Earl Edwards is married to Elianny Edwards, a GSE&IS doctoral student in the Division of Human Development & Psychology. Mrs. Edwards is also an alumna of A Better Chance and a BMI researcher; she will teach a “Sister-to-Sister” course in Winter of 2018. She has also created her own mentoring program for Latina high school students. The couple’s philosophy of “paying it forward” for the next generation of students is no coincidence. In his research on student homelessness, Earl Edwards has found that those who have overcome this kind of adversity and have succeeded both academically and professionally, also want to give back to those who face similar challenges.

“Among all the individuals I’ve talked to, they want a job where they’re giving back and helping individuals that are also facing adverse situations,” he observes. “Some just graduated from high school and are going to community colleges. Others are at places like UCLA and are doing extremely well. You would think after facing homelessness and living in poverty, the students would make it to a college and pick a career that guarantees them the most money possible.’

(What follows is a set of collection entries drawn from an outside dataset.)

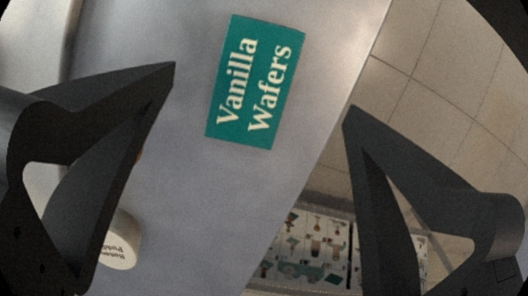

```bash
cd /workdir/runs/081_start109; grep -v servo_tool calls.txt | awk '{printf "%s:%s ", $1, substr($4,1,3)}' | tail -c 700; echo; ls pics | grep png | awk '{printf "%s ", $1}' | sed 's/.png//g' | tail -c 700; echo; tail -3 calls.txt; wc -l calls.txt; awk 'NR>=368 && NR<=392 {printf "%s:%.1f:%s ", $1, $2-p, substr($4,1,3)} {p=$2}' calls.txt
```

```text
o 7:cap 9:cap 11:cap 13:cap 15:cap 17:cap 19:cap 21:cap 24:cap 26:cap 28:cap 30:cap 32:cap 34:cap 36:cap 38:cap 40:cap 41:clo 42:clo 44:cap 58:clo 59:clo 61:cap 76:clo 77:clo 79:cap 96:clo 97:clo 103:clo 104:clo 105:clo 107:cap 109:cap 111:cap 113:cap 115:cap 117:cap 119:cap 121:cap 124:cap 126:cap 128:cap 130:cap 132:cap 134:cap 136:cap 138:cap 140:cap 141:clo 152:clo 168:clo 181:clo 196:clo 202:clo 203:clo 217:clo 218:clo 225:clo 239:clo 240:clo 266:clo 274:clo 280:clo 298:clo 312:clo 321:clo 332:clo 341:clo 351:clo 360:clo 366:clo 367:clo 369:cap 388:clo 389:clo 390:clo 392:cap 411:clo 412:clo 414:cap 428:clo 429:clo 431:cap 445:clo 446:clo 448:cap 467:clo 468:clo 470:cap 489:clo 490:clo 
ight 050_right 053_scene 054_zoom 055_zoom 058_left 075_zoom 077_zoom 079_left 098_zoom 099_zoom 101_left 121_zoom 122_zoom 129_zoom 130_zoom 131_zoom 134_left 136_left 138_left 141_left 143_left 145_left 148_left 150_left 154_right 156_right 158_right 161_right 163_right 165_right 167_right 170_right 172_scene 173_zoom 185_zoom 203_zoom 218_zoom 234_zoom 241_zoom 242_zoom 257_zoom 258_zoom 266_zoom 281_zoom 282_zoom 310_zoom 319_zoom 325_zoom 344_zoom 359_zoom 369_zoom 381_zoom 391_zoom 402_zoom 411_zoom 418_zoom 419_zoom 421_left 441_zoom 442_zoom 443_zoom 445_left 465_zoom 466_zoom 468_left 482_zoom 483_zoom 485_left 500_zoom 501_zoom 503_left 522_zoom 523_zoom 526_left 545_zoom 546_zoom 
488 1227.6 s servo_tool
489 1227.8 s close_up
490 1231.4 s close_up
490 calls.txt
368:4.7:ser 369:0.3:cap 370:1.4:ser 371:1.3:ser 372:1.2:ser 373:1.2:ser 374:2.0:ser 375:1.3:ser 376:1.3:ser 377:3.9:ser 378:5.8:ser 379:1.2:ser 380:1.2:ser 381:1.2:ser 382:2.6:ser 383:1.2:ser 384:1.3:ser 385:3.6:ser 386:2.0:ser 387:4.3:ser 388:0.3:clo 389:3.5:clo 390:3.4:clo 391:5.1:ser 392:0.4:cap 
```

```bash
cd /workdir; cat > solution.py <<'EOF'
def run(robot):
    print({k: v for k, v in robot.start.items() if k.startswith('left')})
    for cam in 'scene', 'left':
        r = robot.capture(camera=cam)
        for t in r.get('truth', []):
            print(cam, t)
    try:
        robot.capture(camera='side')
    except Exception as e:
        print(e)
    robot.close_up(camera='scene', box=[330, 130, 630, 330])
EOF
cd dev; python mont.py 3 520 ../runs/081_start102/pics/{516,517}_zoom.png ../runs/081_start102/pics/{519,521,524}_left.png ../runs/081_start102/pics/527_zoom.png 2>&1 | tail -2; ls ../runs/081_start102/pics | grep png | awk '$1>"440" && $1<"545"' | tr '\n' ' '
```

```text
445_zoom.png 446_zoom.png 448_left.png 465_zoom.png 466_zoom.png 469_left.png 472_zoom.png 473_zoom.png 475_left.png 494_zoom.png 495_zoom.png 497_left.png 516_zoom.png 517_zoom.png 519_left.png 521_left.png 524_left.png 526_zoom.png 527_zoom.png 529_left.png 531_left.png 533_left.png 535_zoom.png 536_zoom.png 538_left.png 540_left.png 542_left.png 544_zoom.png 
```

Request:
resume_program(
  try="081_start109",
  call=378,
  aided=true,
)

“They all said, ‘No, I want to be a teacher.’ ‘I want to be a professor.’ ‘I want to be a researcher on homelessness to figure out how we can make sure fewer kids have to go through that.’ That says a lot about the value that these individuals have in our society and what we can do moving forward. Too often, we look at it like, ‘They’re not doing well. They have all these achievement gaps.’ We need to look at it from the perspective of when these young people have the opportunity to do what they can do with a stable environment, they can thrive and they can actually do a lot to help our country – to help us as a whole, to do better and to do more.”